Debt Reduction
Most people have carried a credit card balance at some point in their lives and know the financial hole that high interest rates create. Carrying credit balances across a number of cards with varying interest rates only makes the impact more significant. As a result, you could be throwing away hundreds or thousands of dollars a year in interest payments.
Credit card companies typically charge an 18% interest rate on credit card balances, but their introductory interest rates (teaser rates that may last up to a year) are often as low as 6%.
Suppose you have $3,000 balance and an 18% interest rate. If you pay $200 per month, you will pay $270 more in a year than you would if the interest rate were 6%.
You can use this Debt Consolidation Calculator to calculate how much money you can save by consolidating your credit card debt and how much faster you can pay off your balance.
The Best Reason to Consolidate Your Credit Card Debt
Lowering interest costs is a great reason to consolidate your credit card debt, but it isn’t even the best reason. At lower interest rates, your debt grows more slowly while you pay it off, so you end up paying it off much faster. The sooner you pay off the debt, the sooner you can begin a savings program where you pay yourself–as much as possible–first.
Carrying a balance at a high interest rate can make saving or investing money senseless.
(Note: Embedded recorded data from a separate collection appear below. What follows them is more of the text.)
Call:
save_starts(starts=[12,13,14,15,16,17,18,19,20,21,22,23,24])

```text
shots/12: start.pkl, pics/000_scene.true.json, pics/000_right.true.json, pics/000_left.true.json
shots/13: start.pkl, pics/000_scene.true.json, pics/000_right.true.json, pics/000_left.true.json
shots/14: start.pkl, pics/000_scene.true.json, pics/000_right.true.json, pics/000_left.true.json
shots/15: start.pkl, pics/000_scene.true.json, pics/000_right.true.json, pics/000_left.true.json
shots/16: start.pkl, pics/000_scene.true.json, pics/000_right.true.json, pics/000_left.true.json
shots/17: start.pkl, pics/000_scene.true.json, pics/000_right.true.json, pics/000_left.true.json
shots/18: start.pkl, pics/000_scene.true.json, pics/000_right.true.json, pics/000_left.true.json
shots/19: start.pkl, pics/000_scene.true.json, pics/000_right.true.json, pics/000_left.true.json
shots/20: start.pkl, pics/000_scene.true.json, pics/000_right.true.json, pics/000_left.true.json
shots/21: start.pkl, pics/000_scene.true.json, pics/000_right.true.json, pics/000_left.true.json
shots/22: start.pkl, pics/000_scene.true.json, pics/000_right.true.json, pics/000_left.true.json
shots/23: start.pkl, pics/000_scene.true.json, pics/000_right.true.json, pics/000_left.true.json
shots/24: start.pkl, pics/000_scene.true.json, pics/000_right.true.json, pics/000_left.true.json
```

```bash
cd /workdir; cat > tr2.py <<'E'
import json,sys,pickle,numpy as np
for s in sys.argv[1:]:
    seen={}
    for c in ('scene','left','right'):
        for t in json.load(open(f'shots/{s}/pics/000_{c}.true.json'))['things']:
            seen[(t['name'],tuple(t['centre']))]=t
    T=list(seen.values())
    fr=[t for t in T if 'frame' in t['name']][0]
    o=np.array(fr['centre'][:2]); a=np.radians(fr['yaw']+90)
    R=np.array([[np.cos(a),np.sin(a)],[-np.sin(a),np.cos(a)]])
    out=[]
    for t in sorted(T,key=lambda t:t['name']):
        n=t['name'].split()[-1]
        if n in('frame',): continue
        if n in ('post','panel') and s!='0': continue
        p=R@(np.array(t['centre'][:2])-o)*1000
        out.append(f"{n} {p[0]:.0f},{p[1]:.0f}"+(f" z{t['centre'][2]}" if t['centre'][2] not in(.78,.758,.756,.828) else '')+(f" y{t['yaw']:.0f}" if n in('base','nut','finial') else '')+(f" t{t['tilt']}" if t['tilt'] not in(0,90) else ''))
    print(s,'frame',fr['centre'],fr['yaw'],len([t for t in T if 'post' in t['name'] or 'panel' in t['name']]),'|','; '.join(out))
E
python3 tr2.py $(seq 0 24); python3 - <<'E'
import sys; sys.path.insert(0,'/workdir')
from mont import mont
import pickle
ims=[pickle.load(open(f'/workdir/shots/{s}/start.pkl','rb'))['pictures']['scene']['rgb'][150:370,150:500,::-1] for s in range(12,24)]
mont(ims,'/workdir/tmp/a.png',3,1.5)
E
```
Why?
If you have a $3,000 credit card balance at 18% interest, and $10,000 invested in a mutual fund that has an average 10% return, your debt will soon outgrow your assets.
How do you turn this situation around and increase your net worth?
- Consolidate your credit card balance on a card that has a 6% interest rate instead of 18%.
- Use the savings from your interest payments and pay off your credit card balance more quickly.
In effect, you are making your liabilities smaller, laying the groundwork for creating positive net worth, and paying yourself what you deserve. You can experiment with MsMoney.com’s Net Worth Tool to see the impact of eliminating your credit card balance.
Shopping for a New Credit Card
The Internet makes it easy to find credit cards with low interest rates. If you’re looking for a great credit card rate, try CreditCards.com, and start saving money today.
If you don’t want to transfer your balance or simply want to stay with your current credit card, you can try to negotiate lower interest rates. Call your credit card company to let them know that you’re thinking of moving to a competitor for lower interest rates. To keep your business, they may lower your rate.